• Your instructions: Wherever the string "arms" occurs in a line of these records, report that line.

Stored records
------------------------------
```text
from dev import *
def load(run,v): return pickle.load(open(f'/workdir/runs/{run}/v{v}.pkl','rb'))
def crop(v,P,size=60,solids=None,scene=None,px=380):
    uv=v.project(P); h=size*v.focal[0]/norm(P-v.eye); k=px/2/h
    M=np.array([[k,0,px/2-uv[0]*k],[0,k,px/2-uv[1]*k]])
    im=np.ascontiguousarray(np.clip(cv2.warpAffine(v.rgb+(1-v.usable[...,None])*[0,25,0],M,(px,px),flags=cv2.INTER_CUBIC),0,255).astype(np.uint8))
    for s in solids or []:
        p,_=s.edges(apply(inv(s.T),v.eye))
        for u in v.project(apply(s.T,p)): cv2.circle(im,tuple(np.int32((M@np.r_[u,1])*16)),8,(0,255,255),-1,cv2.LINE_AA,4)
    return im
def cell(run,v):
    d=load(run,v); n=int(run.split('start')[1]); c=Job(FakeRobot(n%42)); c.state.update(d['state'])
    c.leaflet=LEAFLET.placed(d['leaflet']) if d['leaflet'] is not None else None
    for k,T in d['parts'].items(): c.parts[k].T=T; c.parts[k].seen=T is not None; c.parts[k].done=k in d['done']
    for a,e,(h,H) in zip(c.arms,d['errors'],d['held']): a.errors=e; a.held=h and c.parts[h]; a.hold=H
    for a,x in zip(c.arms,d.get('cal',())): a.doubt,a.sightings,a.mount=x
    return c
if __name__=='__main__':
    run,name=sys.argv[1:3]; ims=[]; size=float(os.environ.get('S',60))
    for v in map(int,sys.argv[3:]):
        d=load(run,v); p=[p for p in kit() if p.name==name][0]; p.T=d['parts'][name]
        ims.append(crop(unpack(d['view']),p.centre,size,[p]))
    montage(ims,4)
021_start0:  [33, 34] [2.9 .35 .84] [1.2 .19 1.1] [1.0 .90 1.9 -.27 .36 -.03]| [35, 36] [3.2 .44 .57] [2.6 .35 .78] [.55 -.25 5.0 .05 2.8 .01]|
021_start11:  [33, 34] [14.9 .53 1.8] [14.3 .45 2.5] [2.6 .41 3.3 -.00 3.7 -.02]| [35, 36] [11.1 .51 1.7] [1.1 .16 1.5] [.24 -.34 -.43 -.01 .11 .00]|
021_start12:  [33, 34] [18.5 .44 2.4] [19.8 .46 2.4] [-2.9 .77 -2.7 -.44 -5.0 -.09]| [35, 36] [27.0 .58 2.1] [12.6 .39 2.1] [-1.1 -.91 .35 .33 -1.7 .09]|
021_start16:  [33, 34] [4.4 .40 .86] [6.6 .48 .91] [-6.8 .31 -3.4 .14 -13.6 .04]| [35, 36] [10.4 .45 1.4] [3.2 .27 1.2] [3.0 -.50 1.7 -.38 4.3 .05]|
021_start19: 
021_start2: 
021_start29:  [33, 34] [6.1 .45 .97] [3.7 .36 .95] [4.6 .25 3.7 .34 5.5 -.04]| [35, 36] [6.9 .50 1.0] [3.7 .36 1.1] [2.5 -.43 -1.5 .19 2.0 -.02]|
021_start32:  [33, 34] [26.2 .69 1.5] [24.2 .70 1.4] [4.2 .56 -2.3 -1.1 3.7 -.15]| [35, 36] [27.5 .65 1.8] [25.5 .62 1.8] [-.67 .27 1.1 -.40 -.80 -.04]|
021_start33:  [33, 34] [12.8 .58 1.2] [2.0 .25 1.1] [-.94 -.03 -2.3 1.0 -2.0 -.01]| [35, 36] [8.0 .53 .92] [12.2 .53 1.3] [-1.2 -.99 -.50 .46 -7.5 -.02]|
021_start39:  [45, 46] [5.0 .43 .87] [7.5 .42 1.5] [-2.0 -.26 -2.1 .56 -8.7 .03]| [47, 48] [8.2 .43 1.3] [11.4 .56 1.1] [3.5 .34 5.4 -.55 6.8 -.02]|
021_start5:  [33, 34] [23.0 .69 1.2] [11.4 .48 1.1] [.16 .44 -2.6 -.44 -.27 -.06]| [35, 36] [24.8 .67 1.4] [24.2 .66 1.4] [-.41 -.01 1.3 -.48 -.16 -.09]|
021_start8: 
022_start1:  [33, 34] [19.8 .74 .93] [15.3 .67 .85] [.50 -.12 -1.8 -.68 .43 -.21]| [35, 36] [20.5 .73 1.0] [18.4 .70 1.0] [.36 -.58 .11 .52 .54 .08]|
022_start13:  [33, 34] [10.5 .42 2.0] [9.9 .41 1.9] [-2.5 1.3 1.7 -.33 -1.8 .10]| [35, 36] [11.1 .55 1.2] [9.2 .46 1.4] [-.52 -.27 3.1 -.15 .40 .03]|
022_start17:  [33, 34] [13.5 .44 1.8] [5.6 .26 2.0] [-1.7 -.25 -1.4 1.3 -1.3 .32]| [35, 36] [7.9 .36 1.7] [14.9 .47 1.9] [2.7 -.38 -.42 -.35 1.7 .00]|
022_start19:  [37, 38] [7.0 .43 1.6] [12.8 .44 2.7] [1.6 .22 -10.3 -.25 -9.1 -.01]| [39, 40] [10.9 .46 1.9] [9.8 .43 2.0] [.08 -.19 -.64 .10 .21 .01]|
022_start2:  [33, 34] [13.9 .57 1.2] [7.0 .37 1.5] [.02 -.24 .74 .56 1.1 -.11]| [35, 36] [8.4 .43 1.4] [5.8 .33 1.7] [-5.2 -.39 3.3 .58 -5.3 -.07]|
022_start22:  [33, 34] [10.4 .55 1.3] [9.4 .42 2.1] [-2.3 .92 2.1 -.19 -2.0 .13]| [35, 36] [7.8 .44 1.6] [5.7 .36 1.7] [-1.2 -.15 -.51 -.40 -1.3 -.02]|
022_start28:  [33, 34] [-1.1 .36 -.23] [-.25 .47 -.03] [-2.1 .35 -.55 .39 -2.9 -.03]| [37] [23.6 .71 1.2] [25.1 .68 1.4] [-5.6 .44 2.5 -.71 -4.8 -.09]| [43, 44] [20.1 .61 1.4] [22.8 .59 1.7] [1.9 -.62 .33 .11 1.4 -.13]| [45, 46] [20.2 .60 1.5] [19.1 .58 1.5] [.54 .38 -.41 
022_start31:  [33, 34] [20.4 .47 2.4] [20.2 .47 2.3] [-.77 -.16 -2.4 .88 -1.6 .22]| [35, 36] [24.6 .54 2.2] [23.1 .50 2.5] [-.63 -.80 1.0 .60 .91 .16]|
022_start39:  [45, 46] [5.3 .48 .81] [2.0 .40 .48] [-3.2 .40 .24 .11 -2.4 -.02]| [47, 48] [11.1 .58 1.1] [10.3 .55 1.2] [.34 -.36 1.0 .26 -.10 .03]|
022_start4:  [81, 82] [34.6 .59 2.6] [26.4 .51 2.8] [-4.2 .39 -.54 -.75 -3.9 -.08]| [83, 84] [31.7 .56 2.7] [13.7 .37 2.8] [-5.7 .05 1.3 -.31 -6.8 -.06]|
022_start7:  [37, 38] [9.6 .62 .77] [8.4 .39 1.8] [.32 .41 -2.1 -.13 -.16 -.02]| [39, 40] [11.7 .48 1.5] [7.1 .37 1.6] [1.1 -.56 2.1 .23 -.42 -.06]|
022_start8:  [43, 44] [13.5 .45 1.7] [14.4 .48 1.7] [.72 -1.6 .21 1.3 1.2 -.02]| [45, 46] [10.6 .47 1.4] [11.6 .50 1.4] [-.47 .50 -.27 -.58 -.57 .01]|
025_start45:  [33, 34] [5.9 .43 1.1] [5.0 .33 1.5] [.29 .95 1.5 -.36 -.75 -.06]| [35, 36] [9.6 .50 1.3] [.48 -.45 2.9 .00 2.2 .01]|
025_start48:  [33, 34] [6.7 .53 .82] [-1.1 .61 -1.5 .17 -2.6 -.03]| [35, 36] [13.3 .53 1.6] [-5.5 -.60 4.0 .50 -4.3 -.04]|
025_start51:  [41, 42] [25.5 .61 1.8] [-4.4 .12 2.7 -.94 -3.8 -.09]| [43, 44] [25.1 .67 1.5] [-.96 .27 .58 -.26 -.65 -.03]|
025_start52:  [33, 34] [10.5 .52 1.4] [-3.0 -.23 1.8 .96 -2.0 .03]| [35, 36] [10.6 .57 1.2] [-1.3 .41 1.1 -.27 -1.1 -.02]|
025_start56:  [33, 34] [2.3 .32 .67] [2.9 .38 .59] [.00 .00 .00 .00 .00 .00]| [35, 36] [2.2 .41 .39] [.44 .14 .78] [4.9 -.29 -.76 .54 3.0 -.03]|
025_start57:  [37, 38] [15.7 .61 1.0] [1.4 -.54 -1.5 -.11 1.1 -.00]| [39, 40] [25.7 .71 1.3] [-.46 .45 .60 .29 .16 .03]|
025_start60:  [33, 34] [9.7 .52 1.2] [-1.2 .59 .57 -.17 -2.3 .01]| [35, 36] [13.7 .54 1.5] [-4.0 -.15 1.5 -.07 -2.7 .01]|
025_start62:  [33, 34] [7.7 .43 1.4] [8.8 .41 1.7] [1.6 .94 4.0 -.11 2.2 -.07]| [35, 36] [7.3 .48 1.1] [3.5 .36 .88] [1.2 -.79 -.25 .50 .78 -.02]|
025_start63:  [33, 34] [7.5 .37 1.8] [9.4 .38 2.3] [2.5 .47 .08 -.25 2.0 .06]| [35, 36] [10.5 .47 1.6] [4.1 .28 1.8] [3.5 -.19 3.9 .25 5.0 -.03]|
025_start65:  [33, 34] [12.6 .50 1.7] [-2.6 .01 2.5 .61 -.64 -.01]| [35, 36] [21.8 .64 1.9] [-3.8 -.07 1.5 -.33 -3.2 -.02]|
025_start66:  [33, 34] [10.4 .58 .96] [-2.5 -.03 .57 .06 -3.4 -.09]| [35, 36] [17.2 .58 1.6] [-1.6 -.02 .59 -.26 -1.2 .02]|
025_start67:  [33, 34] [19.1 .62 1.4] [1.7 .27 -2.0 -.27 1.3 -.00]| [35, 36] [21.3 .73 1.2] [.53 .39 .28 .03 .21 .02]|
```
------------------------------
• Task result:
    for a,e,(h,H) in zip(c.arms,d['errors'],d['held']): a.errors=e; a.held=h and c.parts[h]; a.hold=H
    for a,x in zip(c.arms,d.get('cal',())): a.doubt,a.sightings,a.mount=x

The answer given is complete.